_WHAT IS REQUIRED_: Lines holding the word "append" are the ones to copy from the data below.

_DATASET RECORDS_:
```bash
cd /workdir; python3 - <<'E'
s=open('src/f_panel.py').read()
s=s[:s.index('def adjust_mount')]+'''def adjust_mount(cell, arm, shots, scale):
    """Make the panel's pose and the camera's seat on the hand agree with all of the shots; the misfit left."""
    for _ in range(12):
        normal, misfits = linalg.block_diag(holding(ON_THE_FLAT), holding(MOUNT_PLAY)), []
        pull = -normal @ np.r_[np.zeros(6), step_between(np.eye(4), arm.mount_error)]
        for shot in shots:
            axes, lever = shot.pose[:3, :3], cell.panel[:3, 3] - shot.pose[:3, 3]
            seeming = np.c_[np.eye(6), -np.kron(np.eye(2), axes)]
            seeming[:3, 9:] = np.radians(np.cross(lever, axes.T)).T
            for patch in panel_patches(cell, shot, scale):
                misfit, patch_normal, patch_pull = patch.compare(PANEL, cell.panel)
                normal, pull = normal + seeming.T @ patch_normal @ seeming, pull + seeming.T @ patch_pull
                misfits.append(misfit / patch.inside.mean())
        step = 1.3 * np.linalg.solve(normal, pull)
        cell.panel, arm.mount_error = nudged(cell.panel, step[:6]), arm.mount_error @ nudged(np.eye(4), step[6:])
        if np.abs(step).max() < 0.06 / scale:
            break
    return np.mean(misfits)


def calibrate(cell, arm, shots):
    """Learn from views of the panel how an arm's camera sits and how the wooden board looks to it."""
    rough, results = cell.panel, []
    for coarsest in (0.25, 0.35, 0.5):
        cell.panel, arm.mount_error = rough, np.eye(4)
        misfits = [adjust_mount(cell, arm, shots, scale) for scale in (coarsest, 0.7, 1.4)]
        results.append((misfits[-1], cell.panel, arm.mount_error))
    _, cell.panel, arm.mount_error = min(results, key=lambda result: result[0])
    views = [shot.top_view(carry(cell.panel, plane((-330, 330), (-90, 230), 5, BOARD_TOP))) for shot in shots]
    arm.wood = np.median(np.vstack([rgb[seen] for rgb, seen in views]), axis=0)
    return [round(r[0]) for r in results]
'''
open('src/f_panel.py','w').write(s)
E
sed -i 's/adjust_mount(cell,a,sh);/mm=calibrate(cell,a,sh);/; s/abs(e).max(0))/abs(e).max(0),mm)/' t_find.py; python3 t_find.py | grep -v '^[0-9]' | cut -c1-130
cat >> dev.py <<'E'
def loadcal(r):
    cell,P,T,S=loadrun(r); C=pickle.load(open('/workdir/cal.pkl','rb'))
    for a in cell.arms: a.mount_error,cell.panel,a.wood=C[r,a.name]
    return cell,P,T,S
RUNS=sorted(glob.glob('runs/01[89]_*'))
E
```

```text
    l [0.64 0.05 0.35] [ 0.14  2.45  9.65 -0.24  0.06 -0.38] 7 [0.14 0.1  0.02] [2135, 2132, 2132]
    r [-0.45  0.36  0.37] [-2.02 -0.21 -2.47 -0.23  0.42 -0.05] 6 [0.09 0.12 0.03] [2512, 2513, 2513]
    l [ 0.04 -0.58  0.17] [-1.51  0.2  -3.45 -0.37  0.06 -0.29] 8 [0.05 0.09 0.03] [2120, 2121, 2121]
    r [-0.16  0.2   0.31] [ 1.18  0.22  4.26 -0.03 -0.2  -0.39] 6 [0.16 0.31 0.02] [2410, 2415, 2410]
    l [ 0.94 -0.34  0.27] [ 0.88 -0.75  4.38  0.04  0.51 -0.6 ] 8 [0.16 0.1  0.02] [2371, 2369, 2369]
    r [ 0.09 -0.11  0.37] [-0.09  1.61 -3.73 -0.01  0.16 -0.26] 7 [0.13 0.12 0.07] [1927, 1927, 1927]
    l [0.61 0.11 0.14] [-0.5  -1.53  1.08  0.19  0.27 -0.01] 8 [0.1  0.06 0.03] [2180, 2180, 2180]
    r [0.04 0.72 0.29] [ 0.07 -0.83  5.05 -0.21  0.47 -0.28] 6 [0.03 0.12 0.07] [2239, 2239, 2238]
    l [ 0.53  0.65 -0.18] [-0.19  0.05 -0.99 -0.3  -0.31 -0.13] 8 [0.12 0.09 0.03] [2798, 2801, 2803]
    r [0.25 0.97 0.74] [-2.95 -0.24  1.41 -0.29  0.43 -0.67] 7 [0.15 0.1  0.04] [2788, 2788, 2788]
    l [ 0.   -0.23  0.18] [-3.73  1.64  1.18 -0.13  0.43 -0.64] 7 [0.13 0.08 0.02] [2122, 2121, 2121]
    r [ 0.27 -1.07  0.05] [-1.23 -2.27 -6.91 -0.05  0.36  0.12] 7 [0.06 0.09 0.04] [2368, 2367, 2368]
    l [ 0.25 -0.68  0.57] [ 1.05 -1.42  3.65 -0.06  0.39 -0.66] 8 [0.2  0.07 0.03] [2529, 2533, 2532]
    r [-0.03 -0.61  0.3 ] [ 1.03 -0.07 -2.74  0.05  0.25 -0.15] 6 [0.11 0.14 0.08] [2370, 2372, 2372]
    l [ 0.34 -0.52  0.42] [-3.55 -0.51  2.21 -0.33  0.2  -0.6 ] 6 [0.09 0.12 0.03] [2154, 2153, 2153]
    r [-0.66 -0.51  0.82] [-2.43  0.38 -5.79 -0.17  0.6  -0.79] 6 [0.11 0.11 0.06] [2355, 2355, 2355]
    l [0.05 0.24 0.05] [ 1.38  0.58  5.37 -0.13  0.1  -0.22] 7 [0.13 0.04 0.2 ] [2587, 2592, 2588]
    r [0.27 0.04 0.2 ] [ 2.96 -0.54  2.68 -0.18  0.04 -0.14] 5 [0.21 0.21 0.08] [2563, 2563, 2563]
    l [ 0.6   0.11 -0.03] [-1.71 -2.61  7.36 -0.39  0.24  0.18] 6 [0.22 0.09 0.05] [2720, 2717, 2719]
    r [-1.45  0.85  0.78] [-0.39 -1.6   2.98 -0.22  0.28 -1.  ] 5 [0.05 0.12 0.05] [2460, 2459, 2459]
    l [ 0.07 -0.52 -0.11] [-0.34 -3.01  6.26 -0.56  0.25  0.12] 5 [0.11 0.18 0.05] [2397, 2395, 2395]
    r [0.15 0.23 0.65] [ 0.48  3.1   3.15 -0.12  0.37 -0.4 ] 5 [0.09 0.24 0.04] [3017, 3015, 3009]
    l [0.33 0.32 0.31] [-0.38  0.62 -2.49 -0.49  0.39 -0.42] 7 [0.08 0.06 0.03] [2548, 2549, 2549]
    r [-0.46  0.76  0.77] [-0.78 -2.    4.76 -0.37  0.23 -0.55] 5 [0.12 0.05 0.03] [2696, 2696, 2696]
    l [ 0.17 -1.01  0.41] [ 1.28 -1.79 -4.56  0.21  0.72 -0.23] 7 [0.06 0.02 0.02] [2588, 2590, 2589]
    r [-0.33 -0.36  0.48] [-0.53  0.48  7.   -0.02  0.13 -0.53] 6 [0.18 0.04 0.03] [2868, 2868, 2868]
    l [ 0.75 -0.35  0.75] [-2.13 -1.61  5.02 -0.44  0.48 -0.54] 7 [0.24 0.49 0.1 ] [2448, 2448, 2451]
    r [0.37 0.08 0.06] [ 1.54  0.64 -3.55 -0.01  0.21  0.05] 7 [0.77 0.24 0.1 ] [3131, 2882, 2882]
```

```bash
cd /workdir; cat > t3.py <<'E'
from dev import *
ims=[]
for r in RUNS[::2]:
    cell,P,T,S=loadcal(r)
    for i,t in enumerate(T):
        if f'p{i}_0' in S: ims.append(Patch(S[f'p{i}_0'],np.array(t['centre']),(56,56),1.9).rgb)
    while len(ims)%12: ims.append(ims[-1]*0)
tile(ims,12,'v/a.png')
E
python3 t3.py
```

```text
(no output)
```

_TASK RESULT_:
                misfits.append(misfit / patch.inside.mean())
        results.append((misfits[-1], cell.panel, arm.mount_error))
        if f'p{i}_0' in S: ims.append(Patch(S[f'p{i}_0'],np.array(t['centre']),(56,56),1.9).rgb)
    while len(ims)%12: ims.append(ims[-1]*0)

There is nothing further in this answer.